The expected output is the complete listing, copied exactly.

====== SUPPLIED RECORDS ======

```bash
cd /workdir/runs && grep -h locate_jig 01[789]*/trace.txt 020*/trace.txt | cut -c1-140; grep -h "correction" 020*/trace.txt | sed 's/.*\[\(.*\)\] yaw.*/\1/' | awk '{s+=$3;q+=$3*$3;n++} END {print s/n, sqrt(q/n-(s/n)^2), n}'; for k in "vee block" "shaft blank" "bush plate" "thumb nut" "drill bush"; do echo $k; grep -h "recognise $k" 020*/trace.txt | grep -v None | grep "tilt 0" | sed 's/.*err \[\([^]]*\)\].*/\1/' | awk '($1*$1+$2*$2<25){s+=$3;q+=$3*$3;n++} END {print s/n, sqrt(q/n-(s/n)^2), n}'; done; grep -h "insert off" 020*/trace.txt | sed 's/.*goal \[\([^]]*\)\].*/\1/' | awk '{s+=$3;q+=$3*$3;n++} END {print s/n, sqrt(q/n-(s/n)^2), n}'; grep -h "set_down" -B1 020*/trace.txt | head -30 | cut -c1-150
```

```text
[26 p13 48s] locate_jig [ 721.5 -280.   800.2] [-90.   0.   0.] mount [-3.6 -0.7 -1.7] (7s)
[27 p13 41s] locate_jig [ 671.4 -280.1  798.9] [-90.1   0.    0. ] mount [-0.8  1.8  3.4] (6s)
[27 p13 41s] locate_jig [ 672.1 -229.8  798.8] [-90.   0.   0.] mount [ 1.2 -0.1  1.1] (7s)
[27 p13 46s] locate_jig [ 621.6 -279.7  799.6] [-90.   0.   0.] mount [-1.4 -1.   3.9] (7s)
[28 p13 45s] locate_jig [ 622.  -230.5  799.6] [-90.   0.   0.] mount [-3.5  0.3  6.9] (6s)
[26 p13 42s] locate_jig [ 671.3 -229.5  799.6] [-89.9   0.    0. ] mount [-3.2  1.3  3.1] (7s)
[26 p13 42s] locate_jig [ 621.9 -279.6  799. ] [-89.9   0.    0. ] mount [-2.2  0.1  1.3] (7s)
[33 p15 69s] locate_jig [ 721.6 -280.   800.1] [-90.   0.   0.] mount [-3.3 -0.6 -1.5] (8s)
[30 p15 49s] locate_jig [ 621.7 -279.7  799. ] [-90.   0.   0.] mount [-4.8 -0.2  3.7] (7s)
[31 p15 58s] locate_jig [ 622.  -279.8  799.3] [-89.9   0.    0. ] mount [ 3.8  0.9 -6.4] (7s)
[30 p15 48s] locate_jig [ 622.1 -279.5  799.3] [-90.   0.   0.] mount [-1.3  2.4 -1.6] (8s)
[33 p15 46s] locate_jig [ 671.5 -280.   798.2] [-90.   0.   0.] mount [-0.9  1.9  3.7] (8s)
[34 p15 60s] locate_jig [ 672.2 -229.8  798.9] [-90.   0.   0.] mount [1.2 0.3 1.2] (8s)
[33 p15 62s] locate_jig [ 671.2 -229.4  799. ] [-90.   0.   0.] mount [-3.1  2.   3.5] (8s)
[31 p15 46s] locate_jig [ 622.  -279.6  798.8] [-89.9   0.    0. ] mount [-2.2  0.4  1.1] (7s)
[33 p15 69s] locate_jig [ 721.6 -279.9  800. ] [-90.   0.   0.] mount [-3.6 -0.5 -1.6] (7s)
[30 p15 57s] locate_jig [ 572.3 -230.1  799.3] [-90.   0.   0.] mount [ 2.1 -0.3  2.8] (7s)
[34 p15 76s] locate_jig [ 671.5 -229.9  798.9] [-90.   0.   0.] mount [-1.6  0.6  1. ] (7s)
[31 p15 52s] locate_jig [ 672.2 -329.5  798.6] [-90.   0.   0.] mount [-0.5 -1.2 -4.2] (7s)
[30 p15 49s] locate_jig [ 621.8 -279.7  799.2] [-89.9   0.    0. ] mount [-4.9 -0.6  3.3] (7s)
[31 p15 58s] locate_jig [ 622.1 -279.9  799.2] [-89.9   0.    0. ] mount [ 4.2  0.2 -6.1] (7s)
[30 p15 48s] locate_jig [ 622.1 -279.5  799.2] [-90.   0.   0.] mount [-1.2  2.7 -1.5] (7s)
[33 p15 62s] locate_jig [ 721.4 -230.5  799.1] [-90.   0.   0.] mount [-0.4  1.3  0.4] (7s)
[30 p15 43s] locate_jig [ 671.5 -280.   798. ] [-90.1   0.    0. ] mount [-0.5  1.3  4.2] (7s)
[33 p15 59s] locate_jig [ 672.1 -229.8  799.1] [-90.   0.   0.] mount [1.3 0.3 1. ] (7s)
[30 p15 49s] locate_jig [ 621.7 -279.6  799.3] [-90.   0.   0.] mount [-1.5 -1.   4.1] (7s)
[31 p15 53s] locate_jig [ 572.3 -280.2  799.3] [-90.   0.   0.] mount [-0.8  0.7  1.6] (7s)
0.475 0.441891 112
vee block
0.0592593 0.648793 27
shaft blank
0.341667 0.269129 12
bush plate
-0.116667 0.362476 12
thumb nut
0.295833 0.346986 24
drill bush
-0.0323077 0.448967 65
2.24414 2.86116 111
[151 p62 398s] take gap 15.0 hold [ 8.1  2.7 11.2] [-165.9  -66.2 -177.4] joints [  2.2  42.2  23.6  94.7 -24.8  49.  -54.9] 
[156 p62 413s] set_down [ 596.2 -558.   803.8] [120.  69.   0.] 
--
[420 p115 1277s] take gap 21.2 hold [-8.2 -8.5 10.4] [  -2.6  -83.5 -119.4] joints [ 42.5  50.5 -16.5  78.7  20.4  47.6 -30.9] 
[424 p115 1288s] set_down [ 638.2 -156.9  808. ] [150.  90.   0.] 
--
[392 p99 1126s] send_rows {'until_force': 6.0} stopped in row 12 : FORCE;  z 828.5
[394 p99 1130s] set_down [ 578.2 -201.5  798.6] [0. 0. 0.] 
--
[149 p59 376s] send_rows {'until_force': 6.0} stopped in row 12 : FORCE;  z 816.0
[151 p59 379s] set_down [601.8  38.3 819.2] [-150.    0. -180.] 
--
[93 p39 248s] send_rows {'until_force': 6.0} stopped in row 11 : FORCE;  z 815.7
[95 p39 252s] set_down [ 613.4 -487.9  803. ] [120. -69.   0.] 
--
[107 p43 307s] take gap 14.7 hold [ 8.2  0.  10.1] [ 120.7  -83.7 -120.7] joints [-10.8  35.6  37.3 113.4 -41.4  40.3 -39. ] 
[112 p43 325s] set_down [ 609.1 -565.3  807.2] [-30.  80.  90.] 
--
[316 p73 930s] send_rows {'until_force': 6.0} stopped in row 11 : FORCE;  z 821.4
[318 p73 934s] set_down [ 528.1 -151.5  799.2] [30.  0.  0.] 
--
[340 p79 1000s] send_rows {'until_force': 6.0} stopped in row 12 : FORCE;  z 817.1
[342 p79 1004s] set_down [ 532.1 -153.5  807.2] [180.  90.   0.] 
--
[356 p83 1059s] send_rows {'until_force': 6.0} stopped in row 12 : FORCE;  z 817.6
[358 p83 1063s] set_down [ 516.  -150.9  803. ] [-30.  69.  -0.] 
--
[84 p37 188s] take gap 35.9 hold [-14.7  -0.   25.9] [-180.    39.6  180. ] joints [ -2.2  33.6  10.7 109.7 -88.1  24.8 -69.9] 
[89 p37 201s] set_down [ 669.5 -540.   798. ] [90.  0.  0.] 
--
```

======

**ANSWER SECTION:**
```bash
cd /workdir/runs && grep -h locate_jig 01[789]*/trace.txt 020*/trace.txt | cut -c1-140; grep -h "correction" 020*/trace.txt | sed 's/.*\[\(.*\)\] yaw.*/\1/' | awk '{s+=$3;q+=$3*$3;n++} END {print s/n, sqrt(q/n-(s/n)^2), n}'; for k in "vee block" "shaft blank" "bush plate" "thumb nut" "drill bush"; do echo $k; grep -h "recognise $k" 020*/trace.txt | grep -v None | grep "tilt 0" | sed 's/.*err \[\([^]]*\)\].*/\1/' | awk '($1*$1+$2*$2<25){s+=$3;q+=$3*$3;n++} END {print s/n, sqrt(q/n-(s/n)^2), n}'; done; grep -h "insert off" 020*/trace.txt | sed 's/.*goal \[\([^]]*\)\].*/\1/' | awk '{s+=$3;q+=$3*$3;n++} END {print s/n, sqrt(q/n-(s/n)^2), n}'; grep -h "set_down" -B1 020*/trace.txt | head -30 | cut -c1-150
```

```text
[26 p13 48s] locate_jig [ 721.5 -280.   800.2] [-90.   0.   0.] mount [-3.6 -0.7 -1.7] (7s)
[27 p13 41s] locate_jig [ 671.4 -280.1  798.9] [-90.1   0.    0. ] mount [-0.8  1.8  3.4] (6s)
[27 p13 41s] locate_jig [ 672.1 -229.8  798.8] [-90.   0.   0.] mount [ 1.2 -0.1  1.1] (7s)
[27 p13 46s] locate_jig [ 621.6 -279.7  799.6] [-90.   0.   0.] mount [-1.4 -1.   3.9] (7s)
[28 p13 45s] locate_jig [ 622.  -230.5  799.6] [-90.   0.   0.] mount [-3.5  0.3  6.9] (6s)
[26 p13 42s] locate_jig [ 671.3 -229.5  799.6] [-89.9   0.    0. ] mount [-3.2  1.3  3.1] (7s)
[26 p13 42s] locate_jig [ 621.9 -279.6  799. ] [-89.9   0.    0. ] mount [-2.2  0.1  1.3] (7s)
[33 p15 69s] locate_jig [ 721.6 -280.   800.1] [-90.   0.   0.] mount [-3.3 -0.6 -1.5] (8s)
[30 p15 49s] locate_jig [ 621.7 -279.7  799. ] [-90.   0.   0.] mount [-4.8 -0.2  3.7] (7s)
[31 p15 58s] locate_jig [ 622.  -279.8  799.3] [-89.9   0.    0. ] mount [ 3.8  0.9 -6.4] (7s)
[30 p15 48s] locate_jig [ 622.1 -279.5  799.3] [-90.   0.   0.] mount [-1.3  2.4 -1.6] (8s)
[33 p15 46s] locate_jig [ 671.5 -280.   798.2] [-90.   0.   0.] mount [-0.9  1.9  3.7] (8s)
[34 p15 60s] locate_jig [ 672.2 -229.8  798.9] [-90.   0.   0.] mount [1.2 0.3 1.2] (8s)
[33 p15 62s] locate_jig [ 671.2 -229.4  799. ] [-90.   0.   0.] mount [-3.1  2.   3.5] (8s)
[31 p15 46s] locate_jig [ 622.  -279.6  798.8] [-89.9   0.    0. ] mount [-2.2  0.4  1.1] (7s)
[33 p15 69s] locate_jig [ 721.6 -279.9  800. ] [-90.   0.   0.] mount [-3.6 -0.5 -1.6] (7s)
[30 p15 57s] locate_jig [ 572.3 -230.1  799.3] [-90.   0.   0.] mount [ 2.1 -0.3  2.8] (7s)
[34 p15 76s] locate_jig [ 671.5 -229.9  798.9] [-90.   0.   0.] mount [-1.6  0.6  1. ] (7s)
[31 p15 52s] locate_jig [ 672.2 -329.5  798.6] [-90.   0.   0.] mount [-0.5 -1.2 -4.2] (7s)
[30 p15 49s] locate_jig [ 621.8 -279.7  799.2] [-89.9   0.    0. ] mount [-4.9 -0.6  3.3] (7s)
[31 p15 58s] locate_jig [ 622.1 -279.9  799.2] [-89.9   0.    0. ] mount [ 4.2  0.2 -6.1] (7s)
[30 p15 48s] locate_jig [ 622.1 -279.5  799.2] [-90.   0.   0.] mount [-1.2  2.7 -1.5] (7s)
[33 p15 62s] locate_jig [ 721.4 -230.5  799.1] [-90.   0.   0.] mount [-0.4  1.3  0.4] (7s)
[30 p15 43s] locate_jig [ 671.5 -280.   798. ] [-90.1   0.    0. ] mount [-0.5  1.3  4.2] (7s)
[33 p15 59s] locate_jig [ 672.1 -229.8  799.1] [-90.   0.   0.] mount [1.3 0.3 1. ] (7s)
[30 p15 49s] locate_jig [ 621.7 -279.6  799.3] [-90.   0.   0.] mount [-1.5 -1.   4.1] (7s)
[31 p15 53s] locate_jig [ 572.3 -280.2  799.3] [-90.   0.   0.] mount [-0.8  0.7  1.6] (7s)
0.475 0.441891 112
vee block
0.0592593 0.648793 27
shaft blank
0.341667 0.269129 12
bush plate
-0.116667 0.362476 12
thumb nut
0.295833 0.346986 24
drill bush
-0.0323077 0.448967 65
2.24414 2.86116 111
[151 p62 398s] take gap 15.0 hold [ 8.1  2.7 11.2] [-165.9  -66.2 -177.4] joints [  2.2  42.2  23.6  94.7 -24.8  49.  -54.9] 
[156 p62 413s] set_down [ 596.2 -558.   803.8] [120.  69.   0.] 
--
[420 p115 1277s] take gap 21.2 hold [-8.2 -8.5 10.4] [  -2.6  -83.5 -119.4] joints [ 42.5  50.5 -16.5  78.7  20.4  47.6 -30.9] 
[424 p115 1288s] set_down [ 638.2 -156.9  808. ] [150.  90.   0.] 
--
[392 p99 1126s] send_rows {'until_force': 6.0} stopped in row 12 : FORCE;  z 828.5
[394 p99 1130s] set_down [ 578.2 -201.5  798.6] [0. 0. 0.] 
--
[149 p59 376s] send_rows {'until_force': 6.0} stopped in row 12 : FORCE;  z 816.0
[151 p59 379s] set_down [601.8  38.3 819.2] [-150.    0. -180.] 
--
[93 p39 248s] send_rows {'until_force': 6.0} stopped in row 11 : FORCE;  z 815.7
[95 p39 252s] set_down [ 613.4 -487.9  803. ] [120. -69.   0.] 
--
[107 p43 307s] take gap 14.7 hold [ 8.2  0.  10.1] [ 120.7  -83.7 -120.7] joints [-10.8  35.6  37.3 113.4 -41.4  40.3 -39. ] 
[112 p43 325s] set_down [ 609.1 -565.3  807.2] [-30.  80.  90.] 
--
[316 p73 930s] send_rows {'until_force': 6.0} stopped in row 11 : FORCE;  z 821.4
[318 p73 934s] set_down [ 528.1 -151.5  799.2] [30.  0.  0.] 
--
[340 p79 1000s] send_rows {'until_force': 6.0} stopped in row 12 : FORCE;  z 817.1
[342 p79 1004s] set_down [ 532.1 -153.5  807.2] [180.  90.   0.] 
--
[356 p83 1059s] send_rows {'until_force': 6.0} stopped in row 12 : FORCE;  z 817.6
[358 p83 1063s] set_down [ 516.  -150.9  803. ] [-30.  69.  -0.] 
--
[84 p37 188s] take gap 35.9 hold [-14.7  -0.   25.9] [-180.    39.6  180. ] joints [ -2.2  33.6  10.7 109.7 -88.1  24.8 -69.9] 
[89 p37 201s] set_down [ 669.5 -540.   798. ] [90.  0.  0.] 
--
```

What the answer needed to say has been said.